Но хватит, пожалуй, о святой Фёкле. Не сомневаюсь, что она была достойной, порядочной женщиной и почитают ее не зря; но мы-то сюда не для этого приехали? Да — и четвертый день сидим здесь, болтаемся, изнывая от безделья по окрестностям, изучаем достопримечательности. Их хватает — но увы, единственно нужная нам пока недоступна. Монастырь святой Фёклы неприступен как крепость — по моему, в отсутствие матушки— настоятельницы туда даже паломниц не пускают, не говоря уж о паломниках. Нет, с «долгом странноприимства» (не от слова «странно» а от слова «странник») у монахинь все в порядке: в Маалюле есть гостевой двор монастыря, вмещающий немало народу — и он постоянно переполнен. А вот сам монастырь — увы. Посторонним вход запрещен.
А мы как раз и есть посторонние. Вчера от нечего делать шлялись по здешнему базару. Лучше бы мы этого не делали — я теперь опасаюсь, что для обратного путешествия нам понадобится уже не одна арба. На базаре мирного в общем-то и, в массе своей, христианского города — роскошнейший оружейный ряд. Я поначалу удивился, но потом вспомнил, какой город находится всего в полусотне километров. А это, на секундочку, Дамаск.
«Дамасская сталь» — это давным-давно не убойный бренд тамошних оружейников, а термин. И куют ее по всему миру, не только в Сирии. Но — местные мастера от этого работать не разучились.
Сабли, кинжалы, топорики, выпуклые, усаженные шишками щиты, ножи, ножи, ножи и опять — сабли. К лавкам с огнестрельным оружием мы так и не дошли — намертво застряв среди гор Холодного Железа. Цены… вы не поверите. Домой мы шли в сопровождении носильщика, а охапку клинков пришлось увязывать веревкой. Отец все предвкушал, как изойдут на слюну его друзья-реконструкторы из кавалерийских клубов.
Кстати, здесь он исполнил одну свою давнюю мечту. Ну кто бы подумал, что на восточном базаре можно найти классическую европейскую трость-шпагу? А именно ее отец и откопал под завалами клинков в третьей по счету лавке. Шафт[34] из ливанского кедра, набалдашник слоновой кости, отделанный темным серебром. И острый, как бритва клинок верных семидесяти сантиметров в длину — не пижонский шампур, а полноценное лезвие, которым одинаково удобно и рубить и колоть. Иссиня-черный, прихотливо исчерченный темно-серыми разводами дамаскатуры металл не портила ни гравировка, ни позолота. Заточка была полуторной — с одной стороны клинок посверкивал бритвенной остротой почти до самой рукояти, а с другой — лишь на первую треть своей длины. Отец несколько раз крутанул им перед собой в «мулинэ» — араб-торговец одобрительно смотрел, а потом скинул десять драхм от запрошенной цены…

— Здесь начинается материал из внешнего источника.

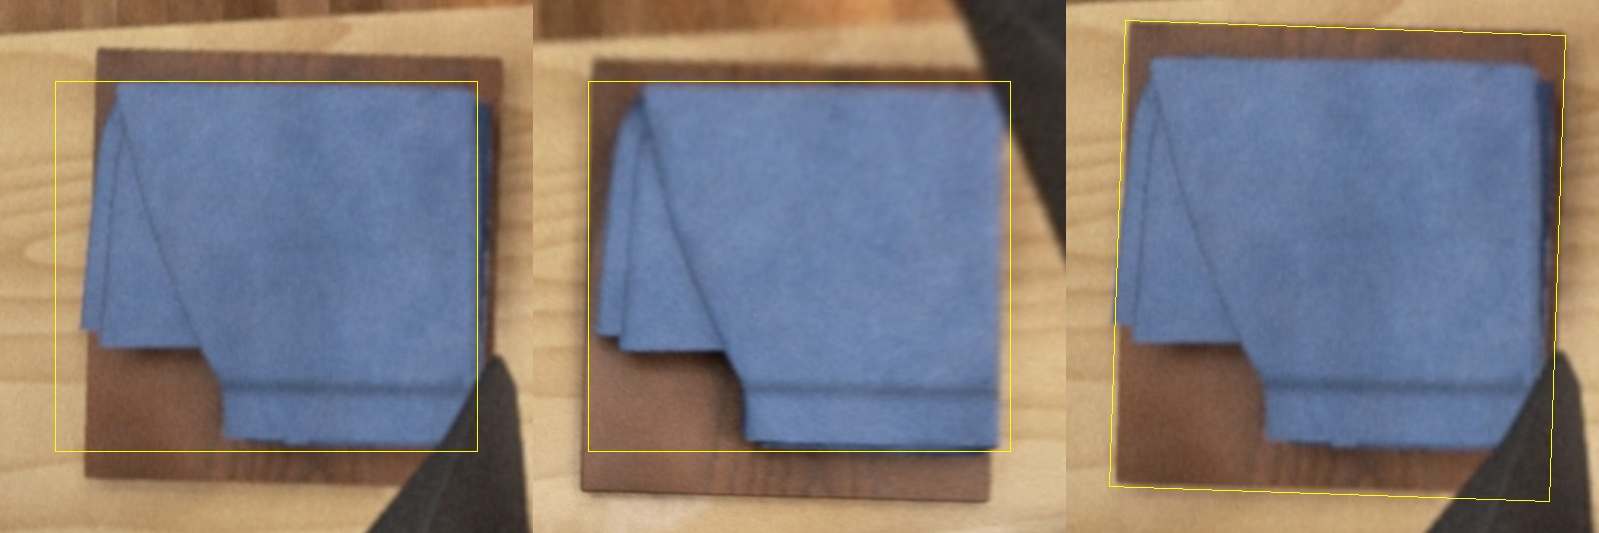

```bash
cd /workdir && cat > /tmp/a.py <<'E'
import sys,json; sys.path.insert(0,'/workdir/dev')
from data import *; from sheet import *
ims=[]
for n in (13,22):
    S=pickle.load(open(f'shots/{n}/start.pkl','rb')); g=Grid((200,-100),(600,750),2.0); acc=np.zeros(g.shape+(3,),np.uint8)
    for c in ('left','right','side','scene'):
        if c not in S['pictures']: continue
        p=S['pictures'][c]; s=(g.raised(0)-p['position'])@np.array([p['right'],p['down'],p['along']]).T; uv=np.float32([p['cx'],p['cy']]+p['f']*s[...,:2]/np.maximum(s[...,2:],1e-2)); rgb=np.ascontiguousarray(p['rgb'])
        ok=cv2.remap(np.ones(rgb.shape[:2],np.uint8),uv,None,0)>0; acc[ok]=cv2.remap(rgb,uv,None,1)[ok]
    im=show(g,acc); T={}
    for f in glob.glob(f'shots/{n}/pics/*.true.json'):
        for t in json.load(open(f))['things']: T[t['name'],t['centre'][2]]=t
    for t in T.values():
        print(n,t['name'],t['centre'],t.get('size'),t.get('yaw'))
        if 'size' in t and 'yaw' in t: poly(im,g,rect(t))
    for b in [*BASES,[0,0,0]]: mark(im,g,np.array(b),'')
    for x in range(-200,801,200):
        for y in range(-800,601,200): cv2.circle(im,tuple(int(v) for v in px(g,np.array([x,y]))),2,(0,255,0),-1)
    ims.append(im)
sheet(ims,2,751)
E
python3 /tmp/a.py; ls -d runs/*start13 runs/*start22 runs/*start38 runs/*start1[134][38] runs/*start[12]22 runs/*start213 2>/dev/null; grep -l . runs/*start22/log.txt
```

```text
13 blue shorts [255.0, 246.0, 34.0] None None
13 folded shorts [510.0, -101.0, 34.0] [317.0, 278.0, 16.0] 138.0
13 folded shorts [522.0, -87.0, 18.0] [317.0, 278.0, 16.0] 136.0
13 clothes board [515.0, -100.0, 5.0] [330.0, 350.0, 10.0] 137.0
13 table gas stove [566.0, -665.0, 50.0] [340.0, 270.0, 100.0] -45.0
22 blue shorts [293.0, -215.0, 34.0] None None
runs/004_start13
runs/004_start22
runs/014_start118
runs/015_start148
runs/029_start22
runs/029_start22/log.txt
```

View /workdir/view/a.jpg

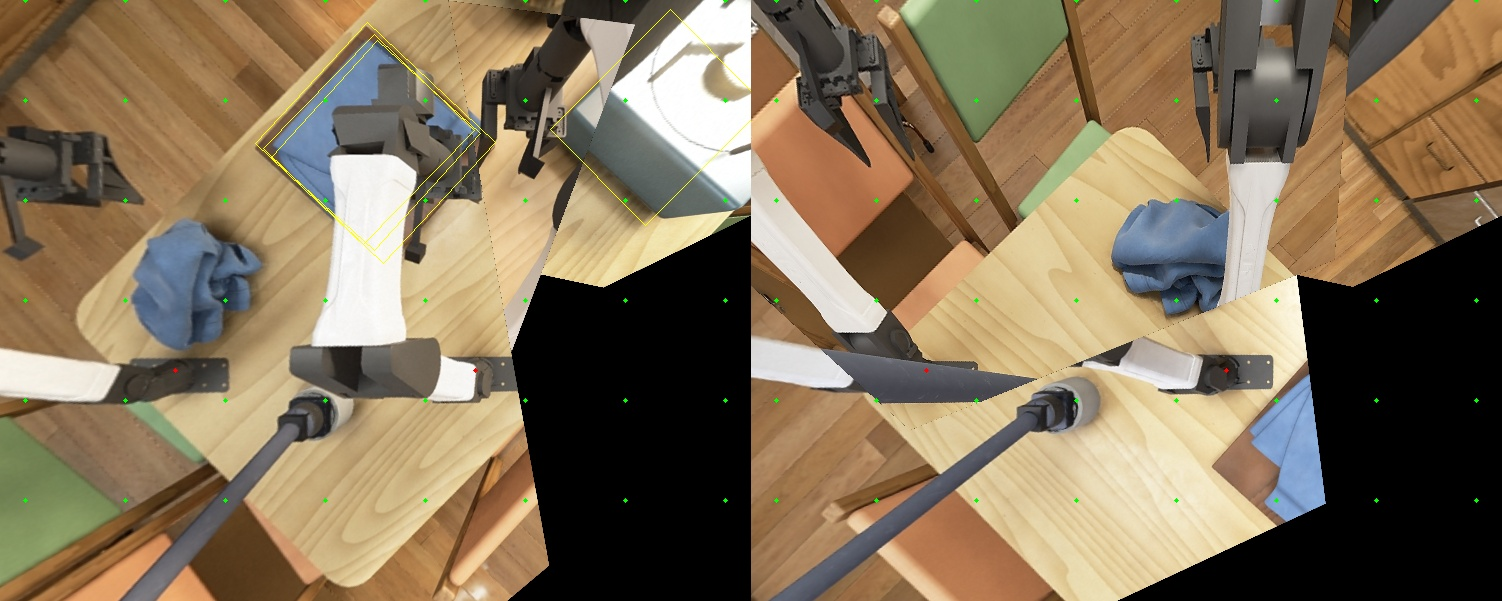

Дома нас ждал долгожданный сюрприз в виде записки из гостевого дома монастыря св. Фёклы. Матушка-настоятельница вернулась, наконец, из Дамаска (лично я вижу в таком совпадении знак судьбы) и примет нас завтра вечером, после чтения апостола. Еще бы знать, что это значит: и спросить нельзя (заподозрят, не проверят, а как же — у паломника все эти премудрости от зубов должны отскакивать!), и опаздывать не хочется — кто ее знает, эту матушку— настоятельницу; вдруг обидится и промурыжит еще недели две?
Ну да ничего, как-нибудь прорвемся. И очень кстати тут придется наш сосед, который лейб-улан. Он, хоть и паломник, а мужик здоровенный — и, в рассуждении своего лейбгвардейского прошлого, хлебного вина не чурается. Вот он нам все и обскажет. Сам не знает — у спутниц своих выяснит, тем-то точно все ведомо. Вообще — правильный мужик. Вчера вечером они с отцом разговорились у дома — выяснилось, что Антип (так зовут отставного лейбгвардейца) направился в Сирию больше от безысходности, чем от православного рвения. Нет, он, конечно, человек глубоко верующий, но… благочестие — это не его, сразу видно. Выйдя со службы Антип порывался сначала открыть лавочку (гвардии отставные не бедствуют, жалованье в полку на уровне, да и пенсиона за крестик, полученный в Балканской кампании вполне хватало на пропитание), однако с торговлей не заладилось. Жил бобылём — хотя жену найти не представлялось проблемой: мужик видный, гвардеец, да и карманы не пусты. Мало ли в Рязани веселых вдовушек?